«Ce sont les cellules cancéreuses qui paraissent belles, alors que là où la thérapie a réussi, on voit du noir. C'est ce paradoxe qui rend l'image séduisante,» dit la biochimiste Sheena Smith. | Image: Sheena Smith, avec la collaboration de Branko Simic et Rajib Schubert

C’est une bataille qui se déroule sous nos yeux. Dans les zones vertes, les attaquants sont encore en plein combat. Là où ils ont été victorieux règne un vide noir. «Nous aimons recourir à l’analogie du cheval de Troie», explique Sheena Smith, biochimiste. «Nous utilisons un virus qui insère des informations génétiques dans les cellules du cancer du sein. Ces informations provoquent la production d’un anticorps qui reconnaît les cellules tumorales et les tue. Les cellules malignes sont donc pratiquement dévorées de l’intérieur.»

La chercheuse et ses collègues du Plückthun Lab de l’Université de Zurich font oeuvre de pionniers avec cette thérapie génétique expérimentale produisant des anticorps directement dans la cellule cancéreuse.
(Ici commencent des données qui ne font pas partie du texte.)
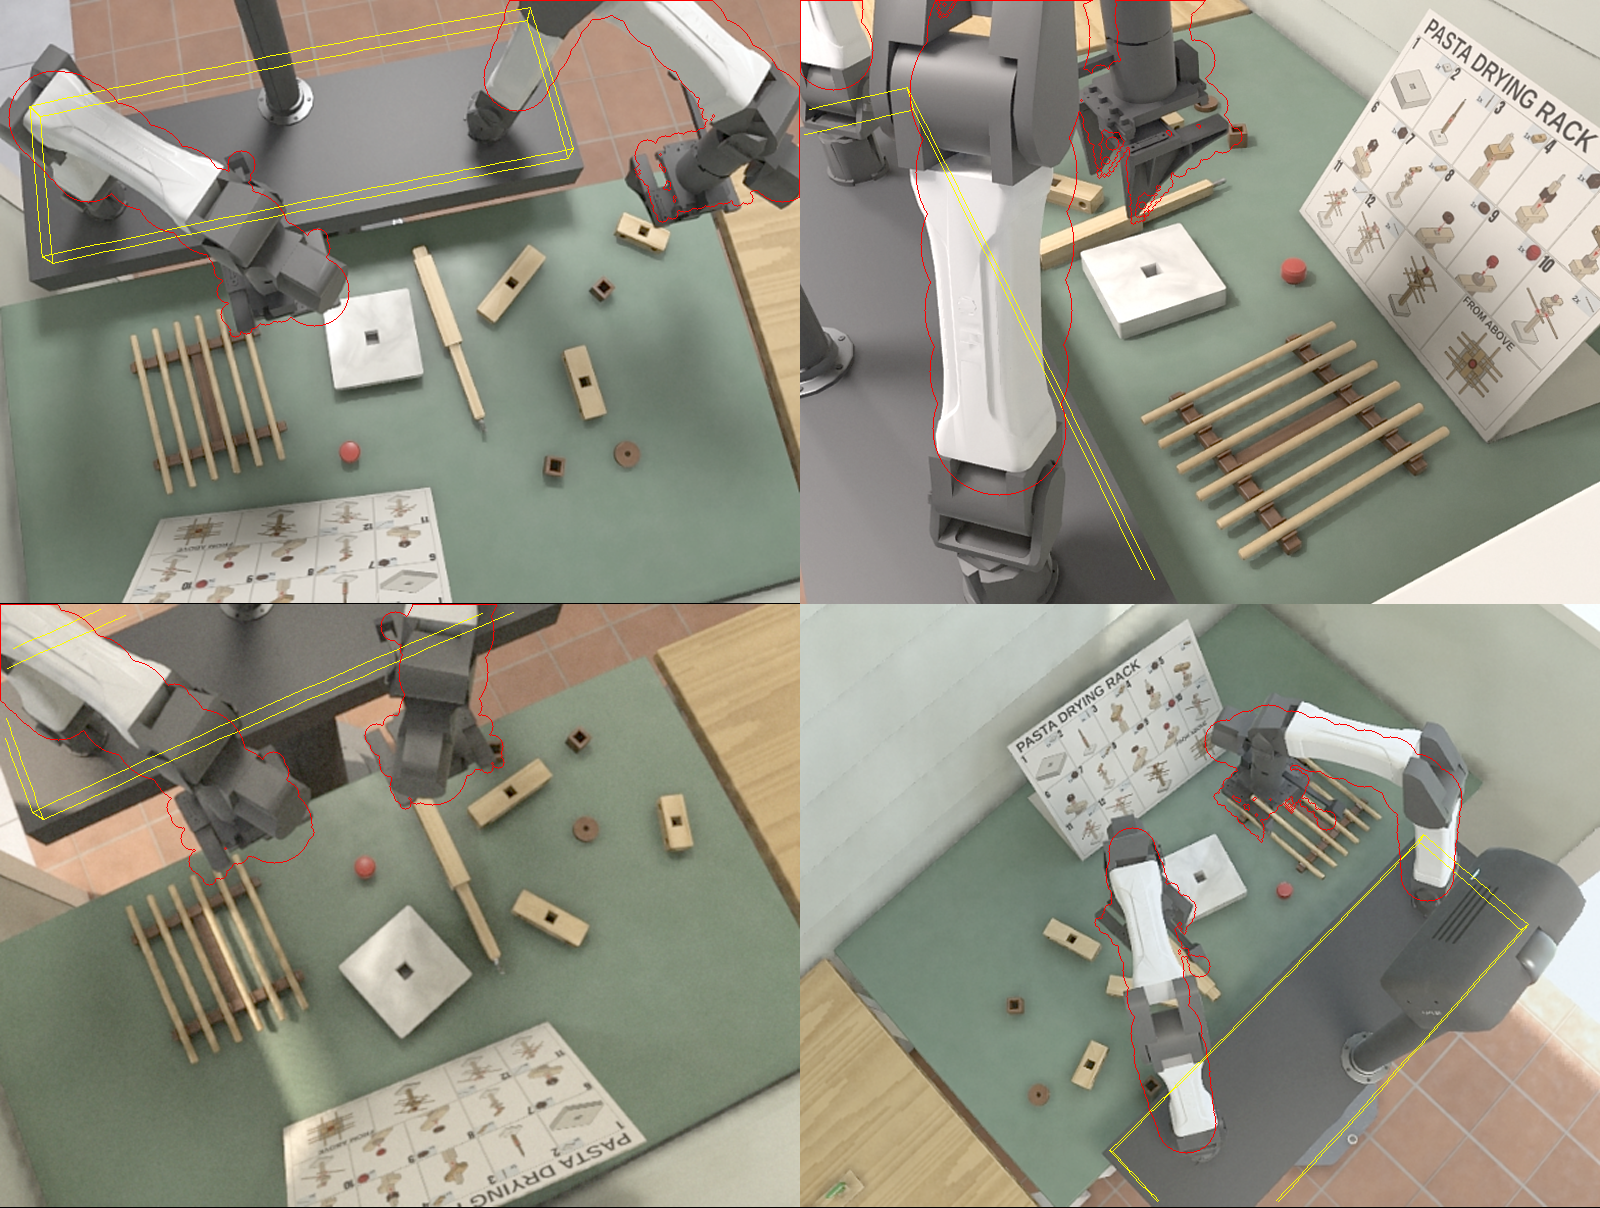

Une source de motivation pour Sheena Smith: «Nous regardons bien au-delà des limites des stratégies traditionnelles.»

La bataille sur cette prise de vue microscopique s’est déroulée dans la poitrine d’une souris et montre une coupe des tissus. Les zones vertes apparaissent lorsque le virus artificiel infecte les cellules. Les points bleus sont les noyaux des cellules tumorales, les rubans rouges les vaisseaux sanguins qui les nourrissent. Les parties mortes restent totalement sombres. «Ce sont donc les cellules cancéreuses qui apparaissent belles, alors que là où la thérapie a réussi, on voit du noir. C’est ce paradoxe qui rend l’image séduisante», précise encore Sheena Smith. Si la chercheuse aime tant cette scène, c’est aussi parce qu’elle provient d’une phase précoce de la série de tests: «C’était très excitant de pouvoir observer pour la première fois comment la thérapie fonctionne.»

Pour améliorer l’effet esthétique en vue du concours d’images du FNS, les chercheurs ont augmenté la luminosité: «Nous avons pris les signaux fluorescents des différents éléments cellulaires et les avons transposés en couleurs avec un bon rendu à l’écran. Mais elles correspondent pour l’essentiel à la coloration habituelle pour la visualisation que nous utilisons dans la recherche.» L’instantané scintillant éveille même des associations fantastiques chez Sheena Smith: «Ça pourrait être le ciel nocturne dans un film de science-fiction.»